Commentators explain this as meaning that once free women are identifiable through modest covering (the jilbab worn over the khimar, akin to a large outer wrapper or the modern izar), men would refrain from bothering them out of respect for their free status and honor. Some reports, including those from Ibn Abbas (via Ali bin Abi Talhah) and Ubaydah as-Salmani, describe the covering as so extensive that women would leave only one eye visible when venturing out for necessities.

This interpretation reveals a stark and troubling hierarchy embedded in the revelation itself. The divine solution to street harassment is not a universal command against molestation, nor a rebuke of the perpetrators, nor any punitive measure. Instead, it is a dress code upgrade reserved exclusively for free believing women. Slave women—referred to derogatorily in some explanations as “servants or whores”—remain unprotected and unmarked. The jilbab becomes a visible badge of privilege: wear it, and you are “known” as free and therefore off-limits; lack it, and you remain fair game.
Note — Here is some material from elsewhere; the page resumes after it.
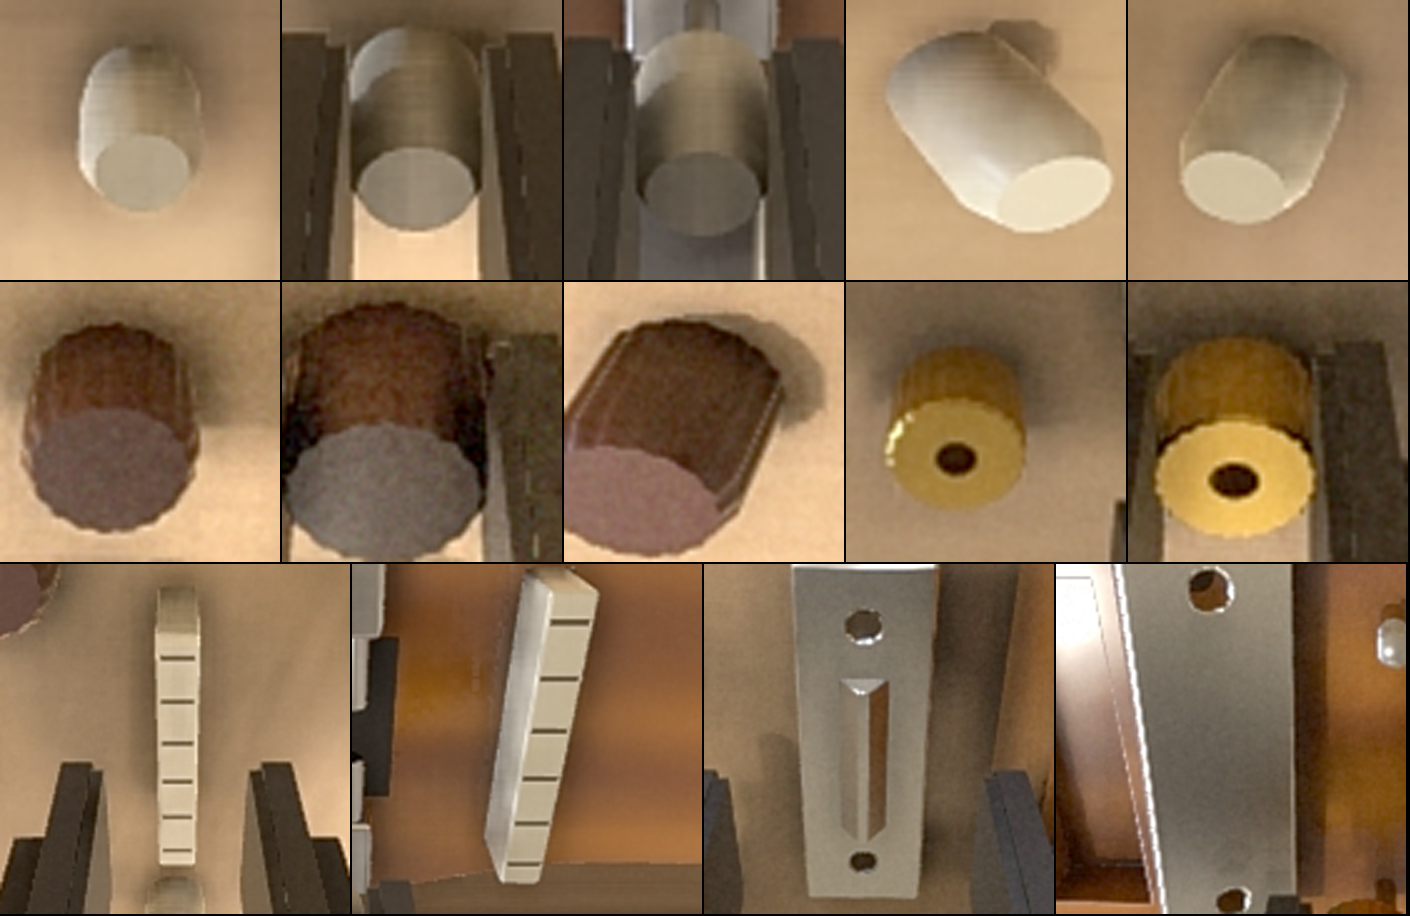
This class-based approach raises serious ethical questions. If the problem was men harassing women in the streets of Medina (as the context of the verse and its tafsirs indicate), why was the response limited to safeguarding only one category of women? Why did the revelation not condemn the behavior outright, demand justice for all victims, or impose consequences on the offenders—some of whom were reportedly from among the community? The silence on punishing or even rebuking such acts, especially when directed toward slave women, appears to accept their vulnerability as a given feature of the social order rather than a moral failing to be eradicated.

Further, the language in certain tafsir reports equates lack of recognition with being treated as property or objects of casual exploitation. The phrase “not servants or whores” underscores that the protection is tied to social status, not inherent human dignity. In a system where female slaves were legally accessible to their owners for sexual relations (as permitted in other Quranic verses), this verse effectively reinforces that divide: free women deserve safeguarding through visible modesty markers, while slave women do not merit the same intervention.

Ultimately, Quran 33:59, as interpreted by major classical scholars, does not present a comprehensive ethic of protection against sexual harassment or assault. It offers a pragmatic, status-preserving adjustment for one privileged group while leaving the underlying exploitation of enslaved women unaddressed and structurally intact. This selective remedy highlights a fundamental tension between the claimed universal moral vision of Islam and the hierarchical realities preserved in its foundational texts.